I have certainly come across many references to its impact on western European languages.

What impact did Sanskrit have on western European languages???

It is because my mother tongue, High German, the official language of all German speaking countries, is also a language which was created from various languages when Martin Luther needed a widely accepted and understood language for his Bible translation.

This is far from unique.

The classical Latin taught at schools was also a synthetic language. Certainly no one spoke Latin the way Cicero wrote it. In my opinion it could not have been possible for a human being to speak spontaneously the kind of syntactically mind-boggling language Cicero wrote. (People whingeing about German syntax should be condemned to study Latin, ancient Greek or Sanskrit.)

The same with ancient Greek. In fact, the divide between Classical Athenian Greek and the spoken koine became so pronounced by the time of Alexander the Great, that the authors of the New Testament had to make a conscious decision to write in the koine, lest they not be understood by the masses. To this day, modern Greek maintains this diglossia -- there is a synthetic literary "katharevusa" so radically different from the spoken "demotiki" that they must be learnt separately.

Modern Standard Arabic is also a synthetic language, albeit one closely modelled on classical Koranic Arabic, which itself was a synthetic language cobbled together from the various dialects of 7th century Arabia.

But there is a big difference between HG and MSA. No matter its origins as an invented lingua franca, today High German is a naturally acquired language for the overwhelming majority of Germans (if not for the Swiss or the Austrians). By contrast, nobody speaks Modern Standard Arabic naturally. It is a language acquired entirely at the school or the mosque.

The different "dialects" of Arab countries are even more mutually unintelligible with one another than the various German "dialects". Without the Modern Standard Arabic that is taught at school in all Arab countries, a Moroccan and an Iraqi couldn't communicate with each other (although people from nearer countries, such as Lebanon and Syria, still could).

High German was created to meet a real need.

What's truly fascinating and baffling about High German is that it got accepted as a standard language by the elites in most of the historical German cultural area from the Rhine to the present-day borders of Belarus and from the Baltic Sea to the southern Alps -- despite the absence of a unified, centralising political entity to impose the standard on everyone. Standard English, Russian, French, Mandarin, Latin, Turkish, Italian, etc. all emerged along with the state. Yet, two centuries before German unification, writers in Vienna and Prussia and Frankfurt were writing in exactly the same language, something you couldn't say with Mittelhochdeutsch. I wonder if you appreciate how strange and rare this is in history.

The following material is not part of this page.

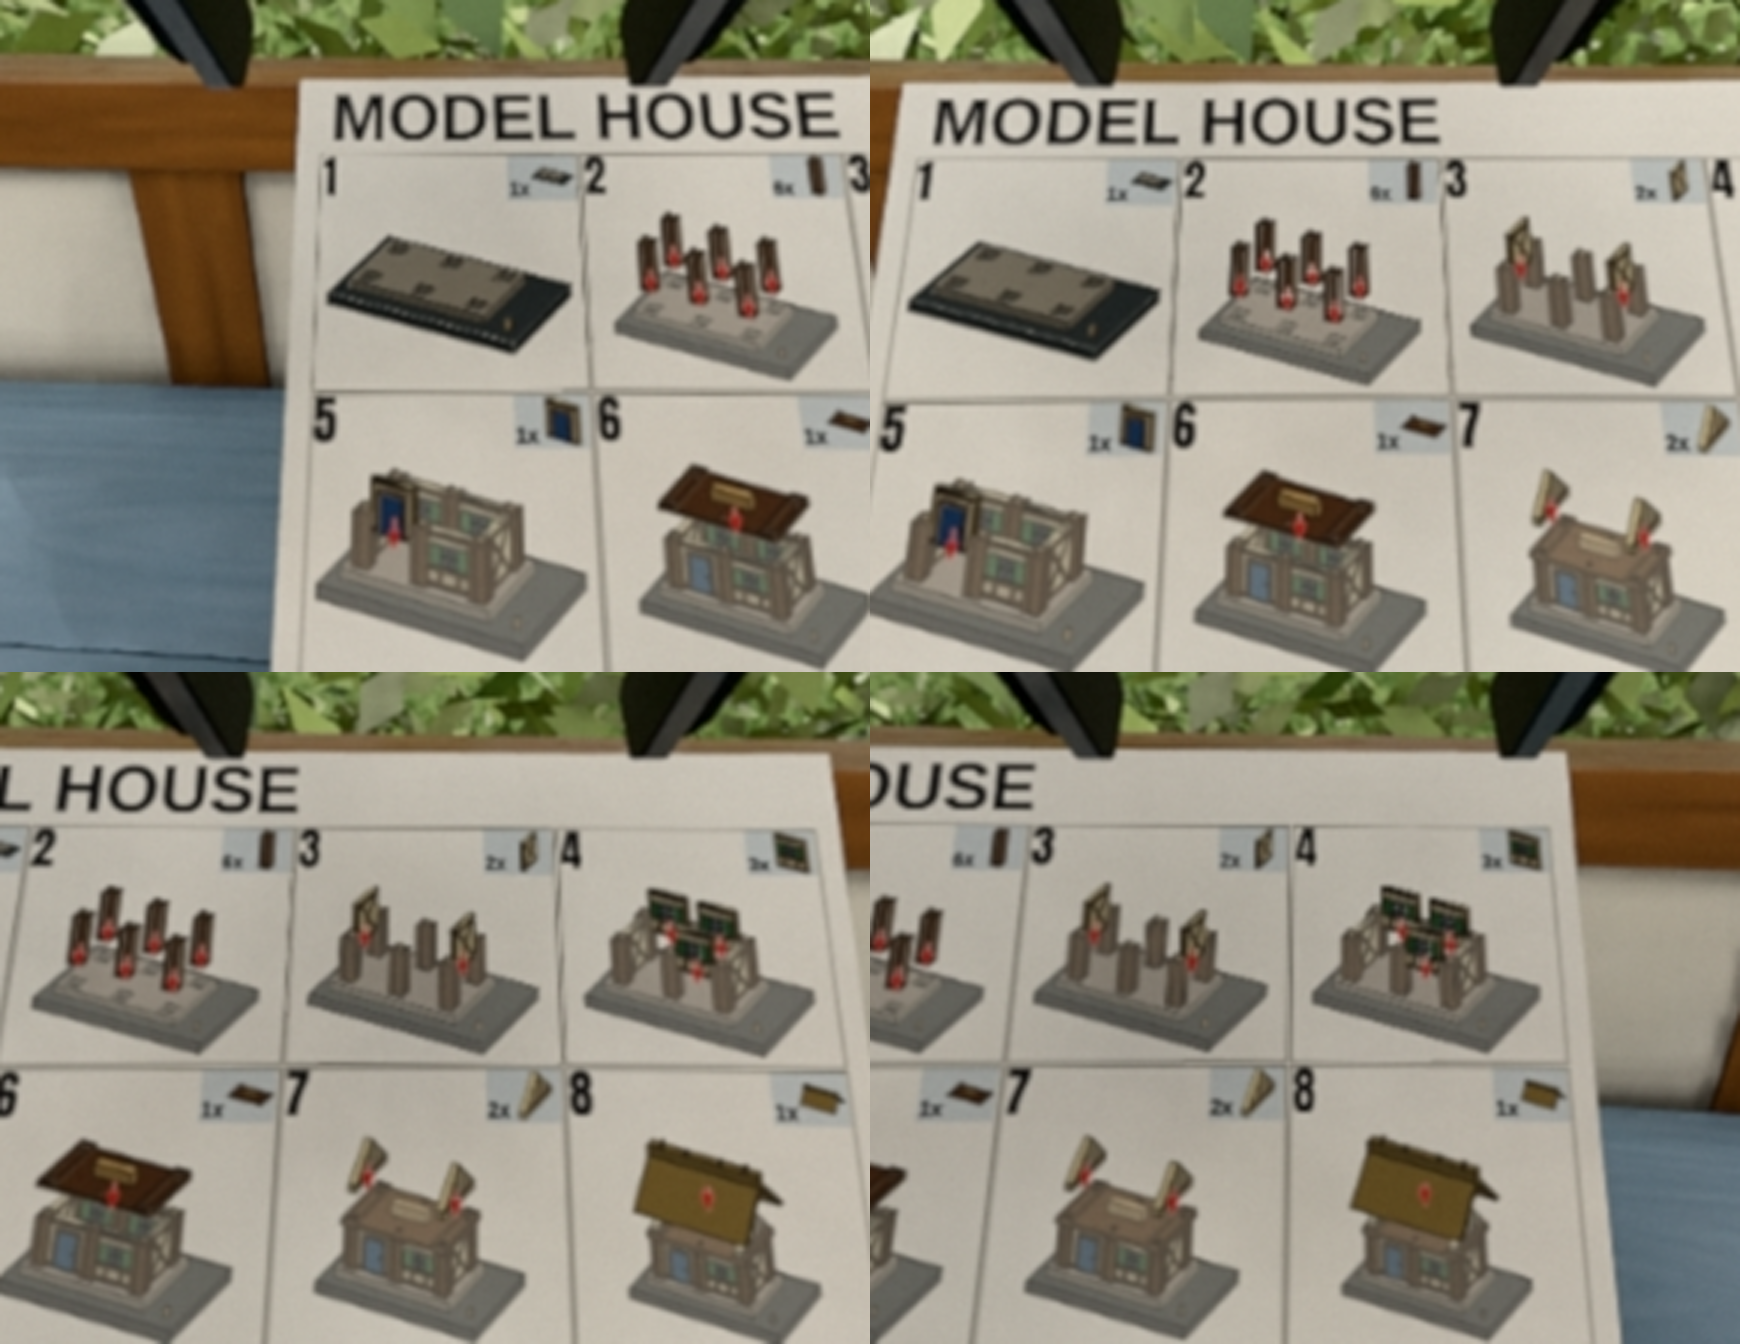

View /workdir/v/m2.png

But surely it is an historical accident that Luther's High German got accepted throughout most of the German cultural area; by which I mean that it was not inevitable. If history had been even slightly different, you wouldn't have a standard German language or culture. Rather you would have several different German-like languages. Just as an accidental and peculiar turn of events created Danish, Norwegian and Swedish instead of one standard Scandinavian language, or just as a particular turn of events created Russian, Ukrainian and (sort of) Belorussian, so if Luther had never been born or had Napoleon not ended the office of the Holy Roman Emperor, we might very well be talking about different standard languages for Austrian, German and Swiss, each synthesised from different dialectical bases.